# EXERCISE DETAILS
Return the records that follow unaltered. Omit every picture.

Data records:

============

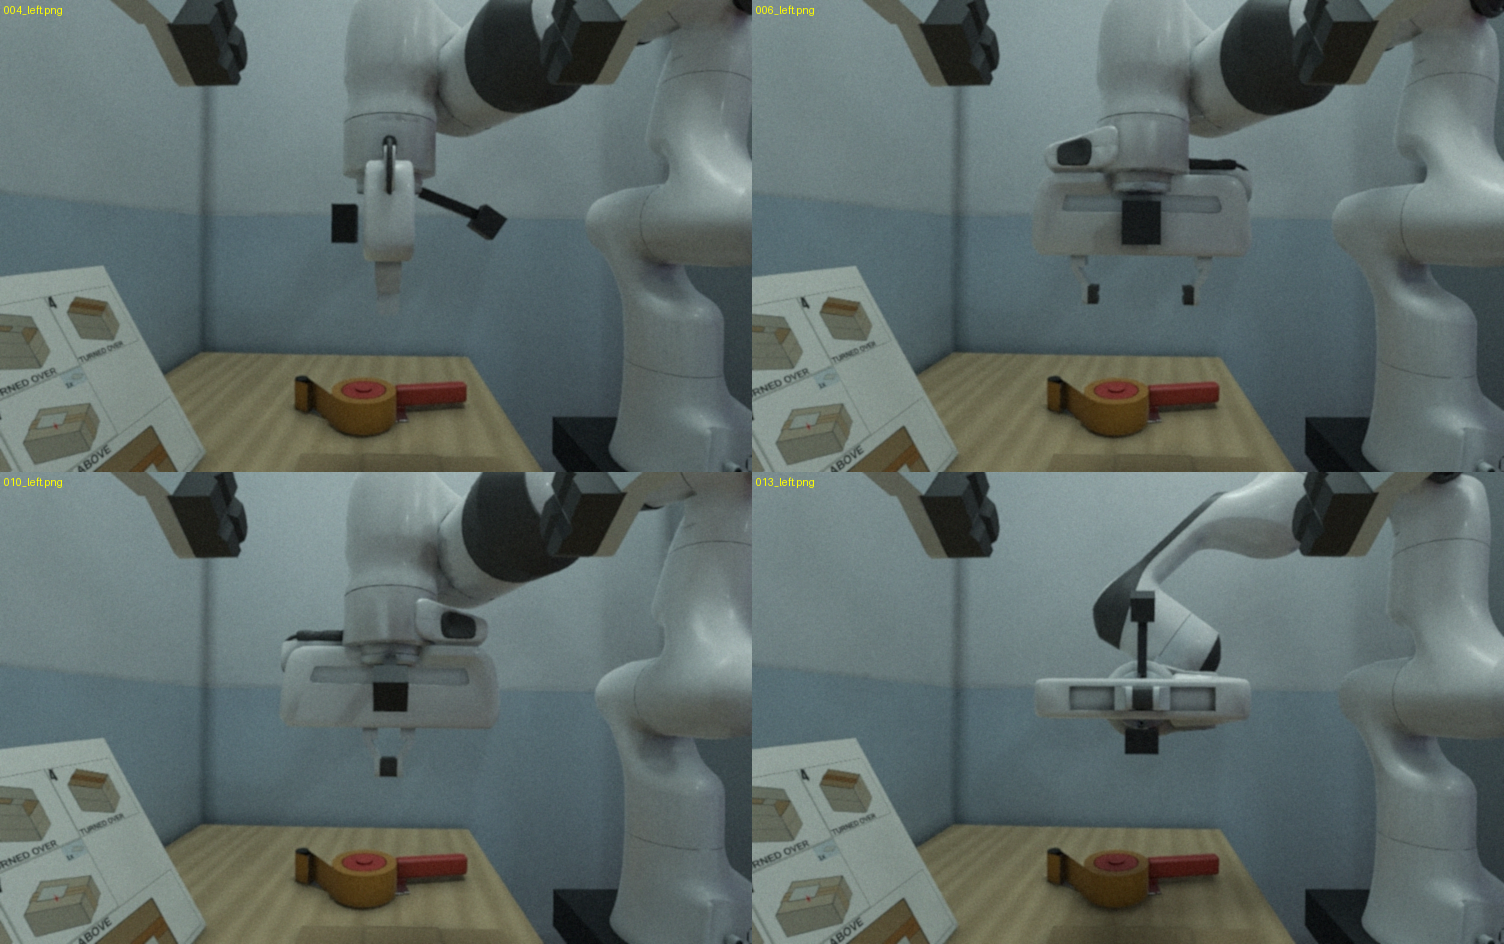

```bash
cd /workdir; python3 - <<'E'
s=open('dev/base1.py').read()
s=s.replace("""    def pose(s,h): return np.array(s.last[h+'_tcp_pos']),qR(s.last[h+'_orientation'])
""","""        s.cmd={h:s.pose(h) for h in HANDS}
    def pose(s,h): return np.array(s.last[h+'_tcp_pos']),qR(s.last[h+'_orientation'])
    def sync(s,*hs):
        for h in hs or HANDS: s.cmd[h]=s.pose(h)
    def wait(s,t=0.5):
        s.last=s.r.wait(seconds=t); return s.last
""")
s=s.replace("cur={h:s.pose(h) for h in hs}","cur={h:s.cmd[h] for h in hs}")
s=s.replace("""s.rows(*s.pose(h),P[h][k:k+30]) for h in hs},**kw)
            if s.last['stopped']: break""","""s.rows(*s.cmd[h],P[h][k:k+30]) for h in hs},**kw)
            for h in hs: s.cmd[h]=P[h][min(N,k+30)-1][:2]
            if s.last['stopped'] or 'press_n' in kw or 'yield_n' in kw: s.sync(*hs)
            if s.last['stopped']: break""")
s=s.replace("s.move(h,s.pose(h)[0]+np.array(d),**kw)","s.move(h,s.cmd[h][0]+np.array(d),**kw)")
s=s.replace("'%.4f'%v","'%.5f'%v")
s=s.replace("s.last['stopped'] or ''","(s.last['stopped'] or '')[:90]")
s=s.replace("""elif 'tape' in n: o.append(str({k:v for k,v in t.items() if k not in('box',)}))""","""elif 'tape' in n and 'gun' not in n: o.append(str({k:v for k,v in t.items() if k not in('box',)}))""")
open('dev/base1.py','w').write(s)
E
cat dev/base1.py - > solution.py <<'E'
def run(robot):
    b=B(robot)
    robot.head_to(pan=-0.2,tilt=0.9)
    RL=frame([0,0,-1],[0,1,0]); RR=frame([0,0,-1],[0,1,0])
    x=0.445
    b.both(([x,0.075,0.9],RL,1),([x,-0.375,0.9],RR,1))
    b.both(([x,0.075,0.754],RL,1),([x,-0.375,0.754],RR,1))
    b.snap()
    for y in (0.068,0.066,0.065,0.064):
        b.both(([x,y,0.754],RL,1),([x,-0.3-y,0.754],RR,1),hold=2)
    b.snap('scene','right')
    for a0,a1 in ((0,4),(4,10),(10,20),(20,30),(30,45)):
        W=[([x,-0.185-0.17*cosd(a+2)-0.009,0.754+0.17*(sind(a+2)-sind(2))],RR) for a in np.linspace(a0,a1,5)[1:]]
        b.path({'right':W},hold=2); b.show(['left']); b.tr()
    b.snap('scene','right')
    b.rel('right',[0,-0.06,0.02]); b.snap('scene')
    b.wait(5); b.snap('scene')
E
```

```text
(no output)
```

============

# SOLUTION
```bash
cd /workdir; python3 - <<'E'
s=open('dev/base1.py').read()
s=s.replace("""    def pose(s,h): return np.array(s.last[h+'_tcp_pos']),qR(s.last[h+'_orientation'])
""","""        s.cmd={h:s.pose(h) for h in HANDS}
    def pose(s,h): return np.array(s.last[h+'_tcp_pos']),qR(s.last[h+'_orientation'])
    def sync(s,*hs):
        for h in hs or HANDS: s.cmd[h]=s.pose(h)
    def wait(s,t=0.5):
        s.last=s.r.wait(seconds=t); return s.last
""")
s=s.replace("cur={h:s.pose(h) for h in hs}","cur={h:s.cmd[h] for h in hs}")
s=s.replace("""s.rows(*s.pose(h),P[h][k:k+30]) for h in hs},**kw)
            if s.last['stopped']: break""","""s.rows(*s.cmd[h],P[h][k:k+30]) for h in hs},**kw)
            for h in hs: s.cmd[h]=P[h][min(N,k+30)-1][:2]
            if s.last['stopped'] or 'press_n' in kw or 'yield_n' in kw: s.sync(*hs)
            if s.last['stopped']: break""")
s=s.replace("s.move(h,s.pose(h)[0]+np.array(d),**kw)","s.move(h,s.cmd[h][0]+np.array(d),**kw)")
s=s.replace("'%.4f'%v","'%.5f'%v")
s=s.replace("s.last['stopped'] or ''","(s.last['stopped'] or '')[:90]")
s=s.replace("""elif 'tape' in n: o.append(str({k:v for k,v in t.items() if k not in('box',)}))""","""elif 'tape' in n and 'gun' not in n: o.append(str({k:v for k,v in t.items() if k not in('box',)}))""")
open('dev/base1.py','w').write(s)
E
cat dev/base1.py - > solution.py <<'E'
def run(robot):
    b=B(robot)
    robot.head_to(pan=-0.2,tilt=0.9)
    RL=frame([0,0,-1],[0,1,0]); RR=frame([0,0,-1],[0,1,0])
    x=0.445
    b.both(([x,0.075,0.9],RL,1),([x,-0.375,0.9],RR,1))
    b.both(([x,0.075,0.754],RL,1),([x,-0.375,0.754],RR,1))
    b.snap()
    for y in (0.068,0.066,0.065,0.064):
        b.both(([x,y,0.754],RL,1),([x,-0.3-y,0.754],RR,1),hold=2)
    b.snap('scene','right')
    for a0,a1 in ((0,4),(4,10),(10,20),(20,30),(30,45)):
        W=[([x,-0.185-0.17*cosd(a+2)-0.009,0.754+0.17*(sind(a+2)-sind(2))],RR) for a in np.linspace(a0,a1,5)[1:]]
        b.path({'right':W},hold=2); b.show(['left']); b.tr()
    b.snap('scene','right')
    b.rel('right',[0,-0.06,0.02]); b.snap('scene')
    b.wait(5); b.snap('scene')
E
```

```text
(no output)
```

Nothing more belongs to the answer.